Availability: http://bioverse.compbio.washington.edu/viewer
Contact: ram{at}compbio.washington.edu
Modeling protein–protein interaction (PPI) networks as graphs with nodes and edges to depict proteins and their interactions is an important paradigm for systems analysis. The development of simple, intuitive interfaces to PPI and other molecular interaction networks is becoming increasingly important as these datasets grow exponentially. The ubiquity of web browsers on all modern computing platforms makes them the ideal interface to deploy such tools.
A Java applet to assist with the visualization of PPI data as interactive graphs was first released by Mrowka (2001). This tool was originally based on the Graph.java applet code distributed by Sun Microsystems. It utilizes a relaxation layout algorithm which attempts to prevent overlapping of nodes. It can run as a stand-alone applet or more commonly inside a Java-enabled web browser. Navigation of graphs is mediated by setting the desired neighborhood (depth) level and clicking on individual nodes. Double-clicking on nodes isolates the subgraph containing nodes of the specified neighborhood. A ‘freeze’ function is provided to halt the layout algorithm to aid visual analysis.

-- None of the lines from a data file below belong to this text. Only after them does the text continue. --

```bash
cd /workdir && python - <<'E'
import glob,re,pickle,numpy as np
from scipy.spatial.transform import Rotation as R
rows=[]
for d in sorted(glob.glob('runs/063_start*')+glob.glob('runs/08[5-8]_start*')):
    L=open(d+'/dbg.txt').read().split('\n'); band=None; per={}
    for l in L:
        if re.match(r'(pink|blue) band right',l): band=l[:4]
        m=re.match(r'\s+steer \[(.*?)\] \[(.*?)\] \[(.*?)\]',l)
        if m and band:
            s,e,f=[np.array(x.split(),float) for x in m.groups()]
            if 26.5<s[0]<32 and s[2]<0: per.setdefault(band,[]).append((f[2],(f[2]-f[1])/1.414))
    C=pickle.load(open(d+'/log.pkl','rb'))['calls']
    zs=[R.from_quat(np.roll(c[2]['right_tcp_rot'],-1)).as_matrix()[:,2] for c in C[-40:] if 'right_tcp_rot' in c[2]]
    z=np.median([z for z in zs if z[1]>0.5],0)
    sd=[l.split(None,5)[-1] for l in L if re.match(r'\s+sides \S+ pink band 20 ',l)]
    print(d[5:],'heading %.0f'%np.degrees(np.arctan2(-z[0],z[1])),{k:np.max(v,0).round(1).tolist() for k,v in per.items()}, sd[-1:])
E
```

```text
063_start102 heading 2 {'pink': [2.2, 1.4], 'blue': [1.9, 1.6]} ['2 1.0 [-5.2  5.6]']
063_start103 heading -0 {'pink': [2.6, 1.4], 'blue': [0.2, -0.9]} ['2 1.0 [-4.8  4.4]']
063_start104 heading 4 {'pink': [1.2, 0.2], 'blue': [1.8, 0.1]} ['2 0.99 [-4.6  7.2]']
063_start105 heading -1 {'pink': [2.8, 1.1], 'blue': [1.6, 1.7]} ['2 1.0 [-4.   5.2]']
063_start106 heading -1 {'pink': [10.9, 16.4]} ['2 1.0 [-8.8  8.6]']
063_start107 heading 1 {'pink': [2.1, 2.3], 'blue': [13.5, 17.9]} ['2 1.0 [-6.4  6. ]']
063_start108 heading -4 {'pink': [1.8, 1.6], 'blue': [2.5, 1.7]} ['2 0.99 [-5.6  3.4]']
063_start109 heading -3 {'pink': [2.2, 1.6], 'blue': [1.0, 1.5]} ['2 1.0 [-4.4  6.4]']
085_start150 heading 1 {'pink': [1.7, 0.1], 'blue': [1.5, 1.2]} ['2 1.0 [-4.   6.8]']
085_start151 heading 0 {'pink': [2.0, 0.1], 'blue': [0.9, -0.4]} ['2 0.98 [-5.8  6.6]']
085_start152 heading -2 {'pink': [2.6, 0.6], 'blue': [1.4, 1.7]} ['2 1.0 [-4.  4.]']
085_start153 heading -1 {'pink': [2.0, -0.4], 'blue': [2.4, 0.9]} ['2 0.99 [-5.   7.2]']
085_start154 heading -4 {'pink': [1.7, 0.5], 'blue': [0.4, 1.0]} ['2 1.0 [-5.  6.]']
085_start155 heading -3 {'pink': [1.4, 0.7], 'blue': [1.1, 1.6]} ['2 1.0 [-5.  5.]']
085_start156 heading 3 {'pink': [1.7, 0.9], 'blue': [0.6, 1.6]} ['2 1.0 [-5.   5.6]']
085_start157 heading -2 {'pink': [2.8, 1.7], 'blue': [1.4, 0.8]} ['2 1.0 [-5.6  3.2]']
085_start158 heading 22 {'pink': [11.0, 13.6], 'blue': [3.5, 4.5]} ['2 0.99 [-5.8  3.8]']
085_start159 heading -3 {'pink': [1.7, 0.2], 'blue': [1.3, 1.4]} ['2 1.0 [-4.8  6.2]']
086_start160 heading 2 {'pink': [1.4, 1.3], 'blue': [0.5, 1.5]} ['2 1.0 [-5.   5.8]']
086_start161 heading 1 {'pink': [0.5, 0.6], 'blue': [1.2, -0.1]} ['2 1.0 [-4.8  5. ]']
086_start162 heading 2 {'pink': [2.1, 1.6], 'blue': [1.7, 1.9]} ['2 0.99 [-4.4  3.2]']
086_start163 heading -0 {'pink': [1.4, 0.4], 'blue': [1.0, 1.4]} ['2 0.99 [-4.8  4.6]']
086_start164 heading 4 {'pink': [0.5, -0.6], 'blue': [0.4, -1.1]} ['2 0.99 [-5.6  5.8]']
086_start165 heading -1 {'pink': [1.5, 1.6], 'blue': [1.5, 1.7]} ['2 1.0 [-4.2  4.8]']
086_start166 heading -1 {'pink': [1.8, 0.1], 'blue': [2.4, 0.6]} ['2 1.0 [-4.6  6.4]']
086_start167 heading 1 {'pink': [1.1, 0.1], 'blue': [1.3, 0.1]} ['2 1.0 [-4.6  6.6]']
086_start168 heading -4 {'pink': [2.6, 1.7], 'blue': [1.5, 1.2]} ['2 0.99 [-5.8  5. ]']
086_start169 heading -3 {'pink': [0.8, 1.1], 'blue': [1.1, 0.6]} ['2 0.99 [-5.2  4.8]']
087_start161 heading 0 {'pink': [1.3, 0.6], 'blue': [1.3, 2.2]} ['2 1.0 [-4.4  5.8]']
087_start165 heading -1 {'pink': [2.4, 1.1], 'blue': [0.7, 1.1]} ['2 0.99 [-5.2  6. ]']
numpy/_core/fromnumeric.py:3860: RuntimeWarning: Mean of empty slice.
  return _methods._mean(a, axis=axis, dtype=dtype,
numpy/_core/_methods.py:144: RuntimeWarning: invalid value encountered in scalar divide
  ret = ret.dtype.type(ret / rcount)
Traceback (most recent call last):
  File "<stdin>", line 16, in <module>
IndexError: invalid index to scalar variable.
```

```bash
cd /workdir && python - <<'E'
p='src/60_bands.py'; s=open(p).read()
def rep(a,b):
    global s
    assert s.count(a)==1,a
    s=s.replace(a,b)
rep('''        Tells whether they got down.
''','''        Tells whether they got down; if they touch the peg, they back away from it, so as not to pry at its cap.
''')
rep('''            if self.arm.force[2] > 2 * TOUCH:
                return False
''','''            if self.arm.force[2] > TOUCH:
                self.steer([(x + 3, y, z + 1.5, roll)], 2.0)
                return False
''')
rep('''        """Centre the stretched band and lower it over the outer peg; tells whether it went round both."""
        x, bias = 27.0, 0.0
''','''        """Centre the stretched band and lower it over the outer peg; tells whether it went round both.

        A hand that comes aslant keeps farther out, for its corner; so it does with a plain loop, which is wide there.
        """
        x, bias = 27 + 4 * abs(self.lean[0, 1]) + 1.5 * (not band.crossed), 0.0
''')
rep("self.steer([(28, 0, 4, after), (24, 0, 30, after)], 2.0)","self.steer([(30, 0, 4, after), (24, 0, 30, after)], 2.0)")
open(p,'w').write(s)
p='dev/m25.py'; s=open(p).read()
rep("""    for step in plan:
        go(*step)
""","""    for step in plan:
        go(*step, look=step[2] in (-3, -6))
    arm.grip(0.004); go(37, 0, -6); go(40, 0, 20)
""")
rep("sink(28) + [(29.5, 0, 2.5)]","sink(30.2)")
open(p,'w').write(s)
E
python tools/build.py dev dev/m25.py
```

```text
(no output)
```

We have implemented feature improvements to this applet to enhance navigation (Fig. 1). We have added a simple search field to the toolbar which allows for asterisk-based wildcarding (i.e. S* will show all nodes starting with S). The search feature can locate exact or similar node matches based on the identifiers used for node labels. Next, we added a sorted, enumerated list of functional groups in the drop-down menu. In our implementation, we employed Gene Ontology (GO) functional annotations for exploring PPI networks (Ashburner et al., 2000). In practice, any functional annotation system can be used. An indication of the total number of nodes and edges present in the current graph is also displayed. In the graph window, a color-coding scheme for edge weights has been implemented. These colors represent quartiles of interaction confidence values between 0.00 and 1.00 as stored in the Bioverse database (McDermott and Samudrala, 2003, 2004). The colors range from red (0.00–0.24), orange (0.25–0.49), yellow (0.50–0.74) to green (0.75–1.00). Finally, we added a right-click mouse feature, which in addition to expanding nodes, also opens hyperlinks to detailed protein records specific to a given node. This is based on URL forwarding and can be easily modified for hyperlinking to other destinations.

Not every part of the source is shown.